Par un contraste bizarre, l’émeute de Civilis qui détruisit le pont de Drusus, la guerre du Palatinat qui détruisit le pont de Willigis, les légions de Tutor, les querelles des gaugraves Adolphe de Nassau et Didier d’Isembourg, les normands en 890, les bourgeois de Creuznach en 1279, l’archevêque Baudoin de Trèves en 1334, la peste en 1349, l’inondation en 1458, le bailli palatin Goler de Ravensberg en 1496, le landgrave Guillaume de Hesse en 1504, la guerre de Trente Ans, les armées de la révolution et de l’empire, toutes les dévastations ont successivement traversé cette plaine heureuse et sereine, tandis que les plus ravissantes figures de la liturgie et de la légende, Gela, Jutta, Liba, Guda ; Gisèle, la douce fille de Brœmser ; Hildegarde, l’amie de saint Bernard ; Hiltrude, la pénitente du pape Eugène, ont habité tour à tour ces sinistres rochers. L’odeur du sang est encore dans la plaine, le parfum des saintes et des belles remplit encore la montagne.
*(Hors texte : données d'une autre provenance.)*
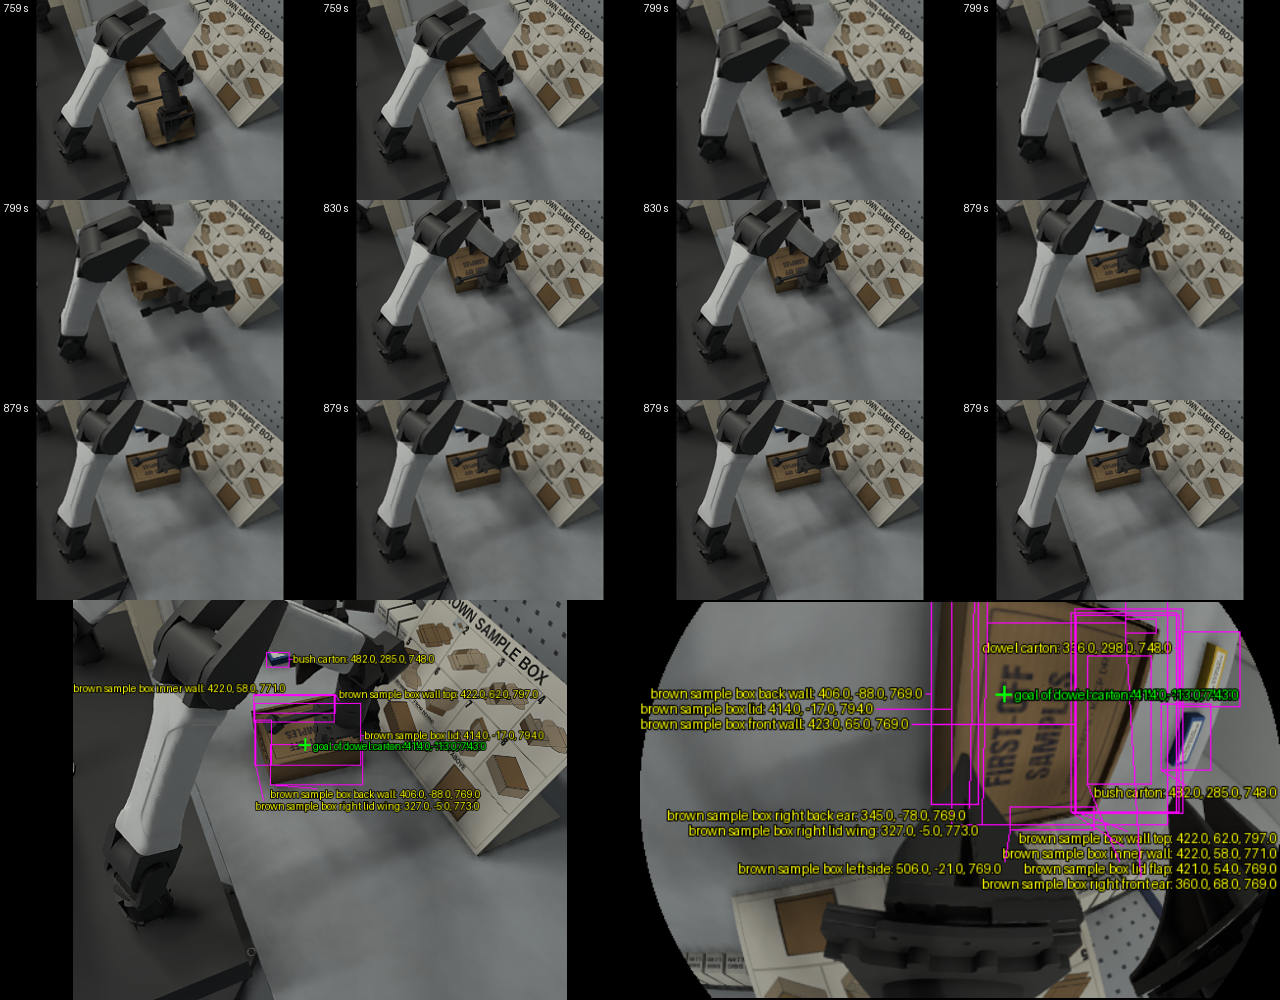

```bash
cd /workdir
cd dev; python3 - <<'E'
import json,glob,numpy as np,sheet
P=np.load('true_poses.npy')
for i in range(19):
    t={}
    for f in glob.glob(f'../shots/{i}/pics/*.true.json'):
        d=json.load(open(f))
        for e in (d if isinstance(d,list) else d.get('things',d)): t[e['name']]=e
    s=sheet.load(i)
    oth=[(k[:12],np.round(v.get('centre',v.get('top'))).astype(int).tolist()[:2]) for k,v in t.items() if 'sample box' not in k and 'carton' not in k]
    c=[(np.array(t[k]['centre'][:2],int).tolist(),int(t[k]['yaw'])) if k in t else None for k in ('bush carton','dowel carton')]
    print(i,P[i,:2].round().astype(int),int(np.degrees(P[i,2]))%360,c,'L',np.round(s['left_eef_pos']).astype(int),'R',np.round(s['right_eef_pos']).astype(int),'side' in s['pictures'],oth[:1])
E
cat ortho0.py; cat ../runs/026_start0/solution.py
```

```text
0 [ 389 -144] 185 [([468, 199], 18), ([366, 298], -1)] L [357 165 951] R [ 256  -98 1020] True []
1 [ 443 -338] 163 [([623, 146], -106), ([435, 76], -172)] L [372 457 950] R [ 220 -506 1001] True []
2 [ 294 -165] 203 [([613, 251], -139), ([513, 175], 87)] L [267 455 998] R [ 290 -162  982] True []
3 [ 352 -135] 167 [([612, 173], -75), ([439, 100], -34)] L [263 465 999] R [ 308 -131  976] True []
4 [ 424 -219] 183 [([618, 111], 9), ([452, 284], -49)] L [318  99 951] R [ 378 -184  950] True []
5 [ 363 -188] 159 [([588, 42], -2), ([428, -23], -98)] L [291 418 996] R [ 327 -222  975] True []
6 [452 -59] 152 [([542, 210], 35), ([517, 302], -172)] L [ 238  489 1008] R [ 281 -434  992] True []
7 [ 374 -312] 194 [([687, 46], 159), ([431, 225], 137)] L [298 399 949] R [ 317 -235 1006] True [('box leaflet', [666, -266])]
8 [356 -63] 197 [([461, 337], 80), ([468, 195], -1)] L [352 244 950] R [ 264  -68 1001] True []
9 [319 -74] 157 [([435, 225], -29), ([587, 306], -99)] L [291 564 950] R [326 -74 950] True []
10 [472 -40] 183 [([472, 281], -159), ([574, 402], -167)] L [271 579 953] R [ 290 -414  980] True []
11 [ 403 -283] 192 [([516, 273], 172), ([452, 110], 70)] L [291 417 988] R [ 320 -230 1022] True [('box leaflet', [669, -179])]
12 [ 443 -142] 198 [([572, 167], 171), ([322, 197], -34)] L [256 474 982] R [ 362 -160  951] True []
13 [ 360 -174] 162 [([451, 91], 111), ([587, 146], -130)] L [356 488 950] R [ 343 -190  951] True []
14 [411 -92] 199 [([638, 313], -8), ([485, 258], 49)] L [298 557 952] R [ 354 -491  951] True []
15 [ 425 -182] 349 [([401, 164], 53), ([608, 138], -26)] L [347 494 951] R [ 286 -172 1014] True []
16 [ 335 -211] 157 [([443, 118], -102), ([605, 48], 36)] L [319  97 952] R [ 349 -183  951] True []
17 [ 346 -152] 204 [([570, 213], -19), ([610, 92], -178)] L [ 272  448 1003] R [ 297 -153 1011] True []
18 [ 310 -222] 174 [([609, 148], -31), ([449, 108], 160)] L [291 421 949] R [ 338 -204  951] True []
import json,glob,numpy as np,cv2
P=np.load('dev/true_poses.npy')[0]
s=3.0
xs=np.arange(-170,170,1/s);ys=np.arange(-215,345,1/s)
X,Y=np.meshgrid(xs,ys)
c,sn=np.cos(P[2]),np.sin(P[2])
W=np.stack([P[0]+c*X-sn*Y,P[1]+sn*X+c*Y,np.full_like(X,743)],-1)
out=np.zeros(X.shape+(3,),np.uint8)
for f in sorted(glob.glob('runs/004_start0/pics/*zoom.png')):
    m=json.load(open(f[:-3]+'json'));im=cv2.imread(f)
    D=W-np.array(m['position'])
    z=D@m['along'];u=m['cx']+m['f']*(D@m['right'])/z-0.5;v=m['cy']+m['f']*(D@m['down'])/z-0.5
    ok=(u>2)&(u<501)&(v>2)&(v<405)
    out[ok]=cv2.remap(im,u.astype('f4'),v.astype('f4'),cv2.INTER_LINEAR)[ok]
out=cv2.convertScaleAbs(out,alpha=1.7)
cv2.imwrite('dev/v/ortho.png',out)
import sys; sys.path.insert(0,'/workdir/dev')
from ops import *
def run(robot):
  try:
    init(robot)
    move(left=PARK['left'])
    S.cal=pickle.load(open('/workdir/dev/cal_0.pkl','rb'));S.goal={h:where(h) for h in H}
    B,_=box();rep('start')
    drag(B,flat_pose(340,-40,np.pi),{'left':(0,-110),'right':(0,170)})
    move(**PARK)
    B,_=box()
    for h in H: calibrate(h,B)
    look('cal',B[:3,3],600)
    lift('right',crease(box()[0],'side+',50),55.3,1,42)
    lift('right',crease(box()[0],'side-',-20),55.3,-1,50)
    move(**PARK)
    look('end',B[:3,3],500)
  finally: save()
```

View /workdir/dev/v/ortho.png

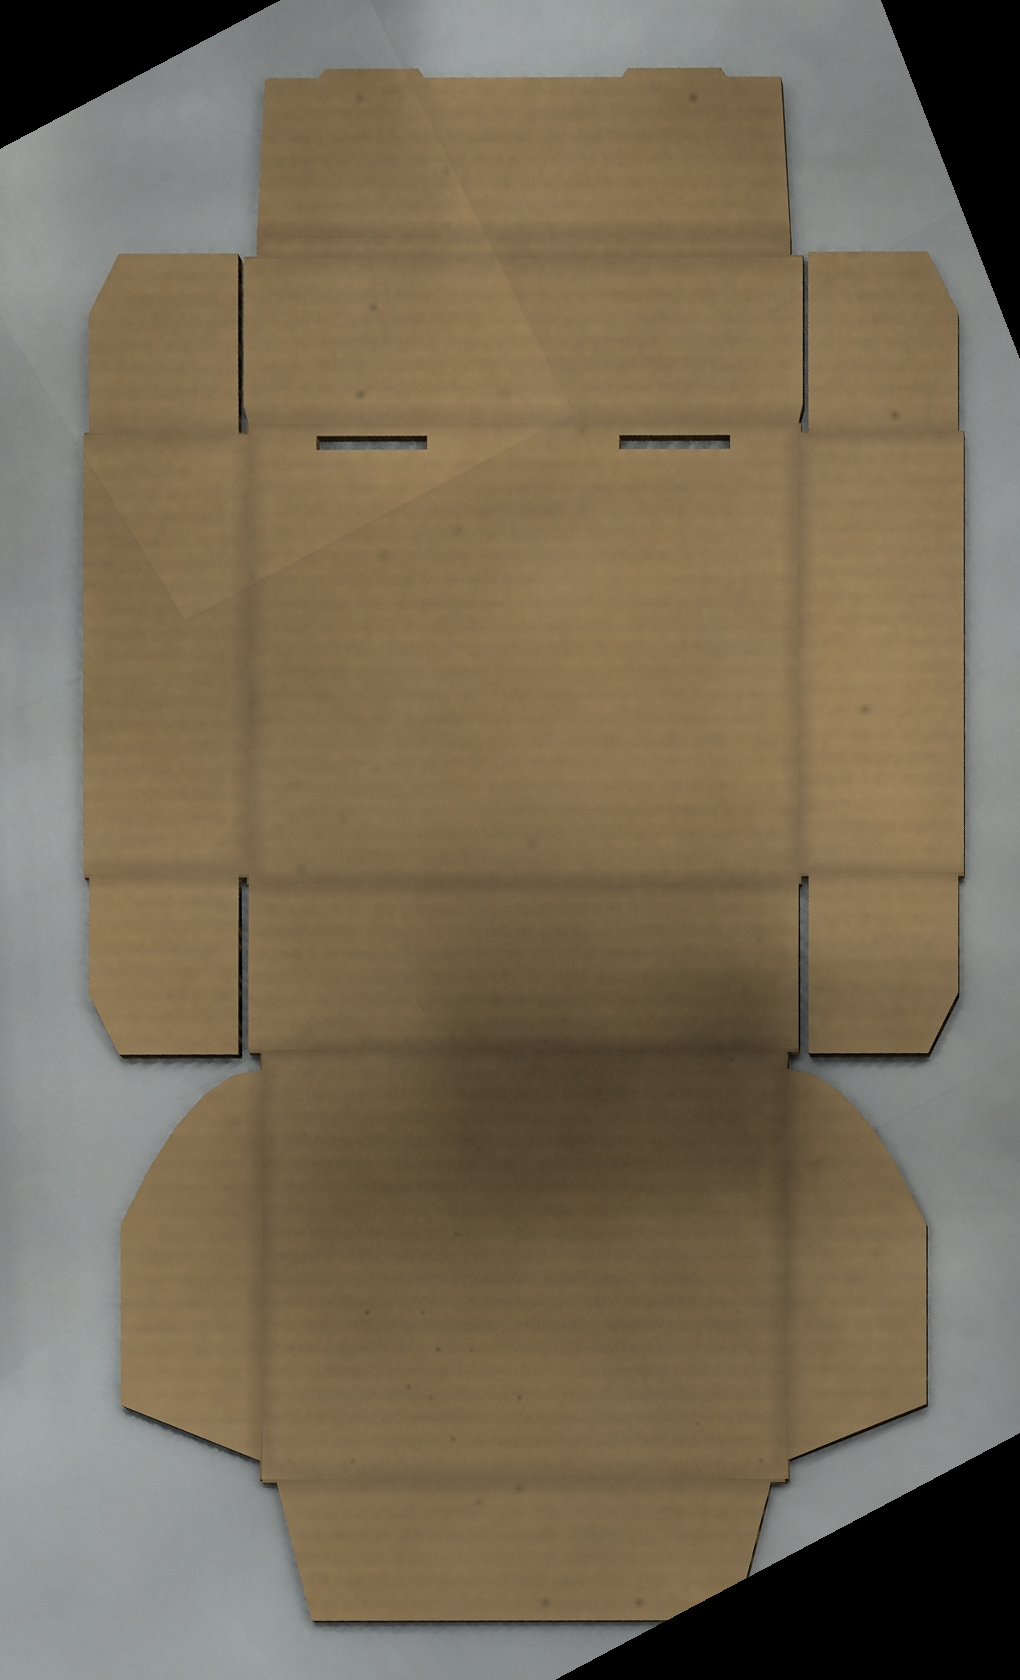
Plus vous examinez ce beau lieu, plus l’antithèse se multiplie sous le regard et sous la pensée. Elle se continue sous mille formes. Au moment où la Nahe débouche à travers les arches du pont de pierre, sur le parapet duquel le lion de Hesse tourne le dos à l’aigle de Prusse, ce qui fait dire aux hessois qu’il dédaigne et aux prussiens qu’il a peur, au moment, dis-je, où la Nahe, qui arrive tranquille et lente du Mont-Tonnerre, sort de dessous ce pont-limite, le bras vert de bronze du Rhin saisit brusquement la blonde et indolente rivière et la plonge dans le Bingerloch. Ce qui se fait dans le gouffre est l’affaire des dieux. Mais il est certain que jamais Jupiter ne livra naïade plus endormie à fleuve plus violent.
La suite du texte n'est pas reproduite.